Umumnya pelanggaran terjadi tidak hanya mencakup prilaku pelanggaran pihak penguasa terhadap rakyat, namun bisa terjadi pada siapapun yang melakukan tindakan penghakiman pada pihak lain secara paksa yang bisa menimbulkan kerugian pihak lain. Kondisi ini bisa saja dilakukan pemerintah, pengusaha, majikan maupun masyarakat umum.

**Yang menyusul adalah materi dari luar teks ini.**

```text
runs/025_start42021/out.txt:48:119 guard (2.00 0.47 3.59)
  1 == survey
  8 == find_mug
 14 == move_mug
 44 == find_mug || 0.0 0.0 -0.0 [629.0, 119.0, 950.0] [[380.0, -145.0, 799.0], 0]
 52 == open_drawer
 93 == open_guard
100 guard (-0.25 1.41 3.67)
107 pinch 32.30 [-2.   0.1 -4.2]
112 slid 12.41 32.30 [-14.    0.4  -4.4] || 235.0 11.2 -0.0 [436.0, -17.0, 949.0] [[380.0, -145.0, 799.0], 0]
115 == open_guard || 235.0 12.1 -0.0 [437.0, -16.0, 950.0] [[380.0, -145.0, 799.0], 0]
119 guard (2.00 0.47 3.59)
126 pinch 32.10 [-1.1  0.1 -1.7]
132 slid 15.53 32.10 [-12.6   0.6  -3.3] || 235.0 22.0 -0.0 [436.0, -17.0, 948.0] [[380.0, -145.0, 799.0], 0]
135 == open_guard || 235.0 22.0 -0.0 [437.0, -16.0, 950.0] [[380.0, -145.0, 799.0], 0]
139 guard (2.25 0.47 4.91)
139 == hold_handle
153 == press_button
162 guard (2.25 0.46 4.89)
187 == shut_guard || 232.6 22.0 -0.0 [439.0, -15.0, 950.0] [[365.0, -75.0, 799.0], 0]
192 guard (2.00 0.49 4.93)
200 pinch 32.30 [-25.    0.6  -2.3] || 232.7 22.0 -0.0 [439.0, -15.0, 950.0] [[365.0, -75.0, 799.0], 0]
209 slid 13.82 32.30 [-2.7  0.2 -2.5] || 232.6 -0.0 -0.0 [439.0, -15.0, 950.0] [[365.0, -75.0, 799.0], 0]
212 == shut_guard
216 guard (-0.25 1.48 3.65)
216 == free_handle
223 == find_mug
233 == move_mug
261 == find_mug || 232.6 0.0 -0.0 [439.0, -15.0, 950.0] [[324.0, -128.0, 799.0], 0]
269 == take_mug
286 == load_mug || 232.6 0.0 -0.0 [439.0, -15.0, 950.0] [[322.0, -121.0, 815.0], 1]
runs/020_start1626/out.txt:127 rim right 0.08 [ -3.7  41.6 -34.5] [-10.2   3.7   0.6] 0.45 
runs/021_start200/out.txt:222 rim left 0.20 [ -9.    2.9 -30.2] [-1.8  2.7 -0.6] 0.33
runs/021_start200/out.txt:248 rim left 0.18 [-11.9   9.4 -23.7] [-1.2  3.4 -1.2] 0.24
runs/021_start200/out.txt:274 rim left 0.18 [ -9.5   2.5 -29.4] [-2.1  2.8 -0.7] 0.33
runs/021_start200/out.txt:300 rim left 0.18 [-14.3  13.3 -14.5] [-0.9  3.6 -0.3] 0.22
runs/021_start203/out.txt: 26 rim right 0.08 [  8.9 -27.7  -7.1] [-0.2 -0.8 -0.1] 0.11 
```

Pelanggaran HAM juga bisa terjadi demi alasan mengejar pertumbuhan ekonomi. Pertumbuhan ekonomi yang tinggi berdampak pada timbulnya ketimpangan sosial dan politik, kemudian lahir kesenjangan ditengah masyarakat yang kemudian memicu timbulnya ketegangan dan tindak kekerasan oleh masyarakat dan negara.

Hal ini sejalan dengan pendapat Guru besar Fisipol UGM, Prof Dr Mohtar Mas’oed yang mengatakan: timbulnya pelanggaran seringkali dikarenakan pola pikir pemerintah yang berorientasi pada upaya untuk mengumpulkan dan mengakumulasikan capital.

Jika dihitung-hitung, angka pelanggaran HAM yang terjadi di Indonesia menurut Human Right Watch (HRW) serta Komisi untuk Orang Hilang dan Korban Tindak Kekerasan (Kontras) sebanyak 600 kasus, pada tahun 2011-2012. Jumlah ini meningkat lebih dari 100 persen dibandingkan periode 2010-2011 yang hanya 250 kasus.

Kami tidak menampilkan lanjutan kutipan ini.